7z beats other codecs on 24bit 48khz sample

Reply #34
Interestingly, that's not the case for DSD audio; I recently was experimenting with compressing that and it took a few days before I could beat bzip2 (and it still beats me on some samples)!

Starting from LPCM-optimized WavPack, I presume?

No, actually starting from scratch and using arithmetic coding. And one of the methods actually was a decent general purpose compressor that beat WinZip on one huge pdf that I had! 

7z beats other codecs on 24bit 48khz sample

Reply #35

There's only one album where XZ beats any codec, and that's on mono material with lots of silence.

LZ77 does very well when you have repeating sequences. Silence falls into that category. Although xz does use a "delta" filter when applied to audio data. It probably allows the LZ77 model to find the patterns.


XZ can do particularly well if you use a custom filter chain. I can get pretty good ratios (though still not as good as flac -8) when using XZ's ability to use a custom filter chain. Specifically, I use
Code: [Select]
xz -vvk --delta=dist=4 --delta=dist=4 --lzma2=dict=128MiB,lc=0,lp=2,pb=2,mode=normal,nice=273,mf=bt4,depth=1024 Audio_file.wav

but I change the dictionary size to be the smallest value that is either of the form 2^n or 2^n + 2^(n-1) that's larger than the file I'm compressing, because anything larger is unnecessary and those are the values that XZ Supports.

Note that with delta, you can specify the distance, which is extremely useful because each sample is 4 bytes long (16-bit stereo, adjust for other formats) so the corresponding byte would be 4 bytes away. Using delta twice improves the ratio further in every audio file I've tried it on, but I don't entirely know why. For some reason, three delta filters consistently performs worse than two, even though two consistently performs better than one. Someone else will have to explain this one to me.

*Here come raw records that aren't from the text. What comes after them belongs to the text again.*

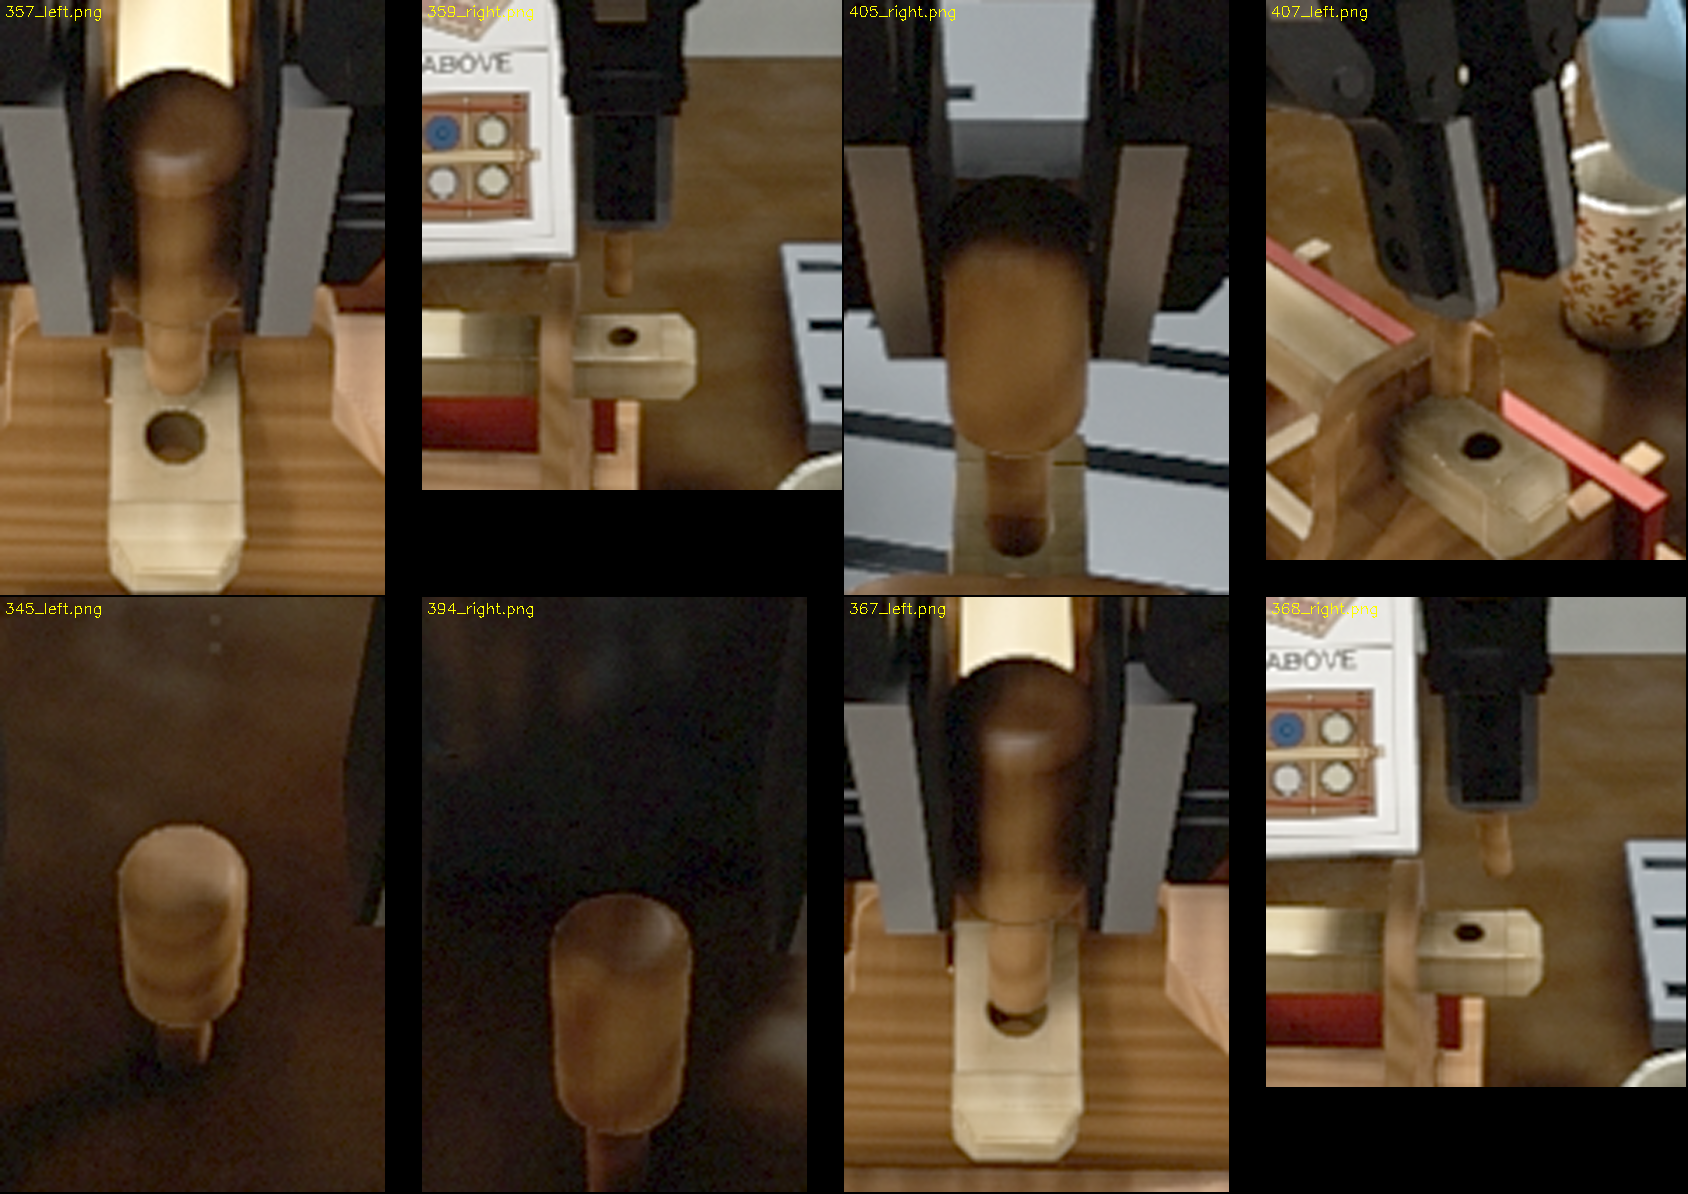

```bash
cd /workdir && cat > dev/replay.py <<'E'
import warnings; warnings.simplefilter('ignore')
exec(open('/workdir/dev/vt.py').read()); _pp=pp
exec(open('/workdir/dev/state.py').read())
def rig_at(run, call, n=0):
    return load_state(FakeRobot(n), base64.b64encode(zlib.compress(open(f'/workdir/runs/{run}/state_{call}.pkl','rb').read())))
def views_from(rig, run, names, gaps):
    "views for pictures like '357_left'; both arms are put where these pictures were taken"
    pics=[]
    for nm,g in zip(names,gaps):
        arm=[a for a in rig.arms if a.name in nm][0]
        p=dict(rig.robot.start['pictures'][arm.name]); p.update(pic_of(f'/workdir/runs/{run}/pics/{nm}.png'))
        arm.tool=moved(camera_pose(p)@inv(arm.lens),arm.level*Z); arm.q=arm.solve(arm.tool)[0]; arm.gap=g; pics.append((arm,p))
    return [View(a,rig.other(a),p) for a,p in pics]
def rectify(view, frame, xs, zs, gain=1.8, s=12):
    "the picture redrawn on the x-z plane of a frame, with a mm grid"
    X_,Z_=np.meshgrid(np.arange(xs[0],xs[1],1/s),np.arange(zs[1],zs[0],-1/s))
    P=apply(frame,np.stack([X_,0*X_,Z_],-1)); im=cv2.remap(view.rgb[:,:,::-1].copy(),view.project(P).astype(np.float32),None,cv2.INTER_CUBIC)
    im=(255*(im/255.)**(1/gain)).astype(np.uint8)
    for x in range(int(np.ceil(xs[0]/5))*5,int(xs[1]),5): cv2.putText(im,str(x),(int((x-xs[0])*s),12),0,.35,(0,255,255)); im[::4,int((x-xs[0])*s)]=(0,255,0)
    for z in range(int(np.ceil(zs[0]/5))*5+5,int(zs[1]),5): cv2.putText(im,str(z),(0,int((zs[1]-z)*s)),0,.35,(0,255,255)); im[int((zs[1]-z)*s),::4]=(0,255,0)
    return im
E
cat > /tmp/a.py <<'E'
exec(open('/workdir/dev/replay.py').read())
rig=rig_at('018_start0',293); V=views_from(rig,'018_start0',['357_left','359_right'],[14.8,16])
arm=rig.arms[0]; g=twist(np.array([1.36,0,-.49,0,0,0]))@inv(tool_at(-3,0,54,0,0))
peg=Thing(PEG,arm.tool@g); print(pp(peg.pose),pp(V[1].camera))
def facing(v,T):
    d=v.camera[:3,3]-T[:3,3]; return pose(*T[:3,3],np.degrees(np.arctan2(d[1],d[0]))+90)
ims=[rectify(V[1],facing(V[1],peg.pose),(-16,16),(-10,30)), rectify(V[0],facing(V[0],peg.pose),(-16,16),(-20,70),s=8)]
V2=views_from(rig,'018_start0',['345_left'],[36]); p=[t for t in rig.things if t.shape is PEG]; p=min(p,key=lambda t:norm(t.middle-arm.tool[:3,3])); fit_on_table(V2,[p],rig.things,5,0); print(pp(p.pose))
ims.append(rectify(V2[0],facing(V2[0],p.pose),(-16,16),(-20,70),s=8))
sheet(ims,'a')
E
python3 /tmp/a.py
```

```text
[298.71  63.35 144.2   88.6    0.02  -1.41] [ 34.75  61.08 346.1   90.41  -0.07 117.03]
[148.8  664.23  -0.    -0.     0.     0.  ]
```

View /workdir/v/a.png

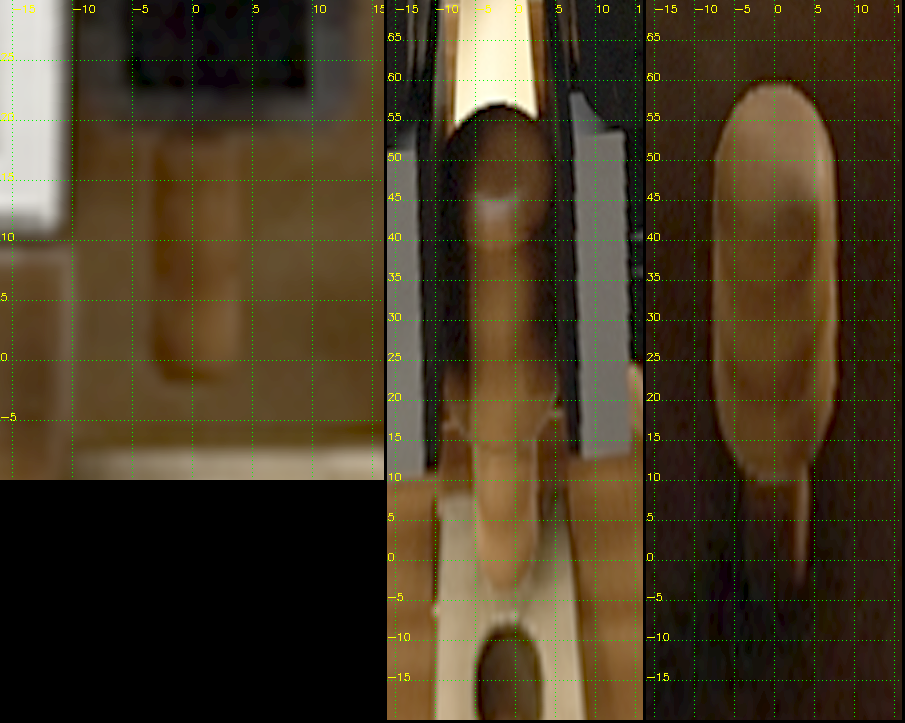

Also note the values I'm using for lc, lp, and pb. (The other non-dict values are just max settings.) It's easier to explain if I quote the XZ manpages:
Quote from: man xz link=msg=0 date=


By using lp=2 and pb=2, I set LZMA2 to assume 4-byte alignment for everything, which is exactly how I want it for 16-bit stereo samples. I'd change these to 1 for 16-bit mono, 24-bit stereo, and 8-bit stereo. (24-bit stereo only contains one factor of two, but 16-bit stereo contains two; that's why it's lower for this one). The choice of lc=0, lc=1, or lc=2 is not critical: I tried all three on several samples and got nearly identical results (as in within .001 ratio), better or worse depending on the samples.

So there you have it, your guide on how to better compress your wav files with XZ. Final answer: Use FLAC or any other audio-oriented program. FLAC compresses better and also has much faster compression and decompression; FLAC decompressed around 6x faster than XZ and compressed around 20x faster.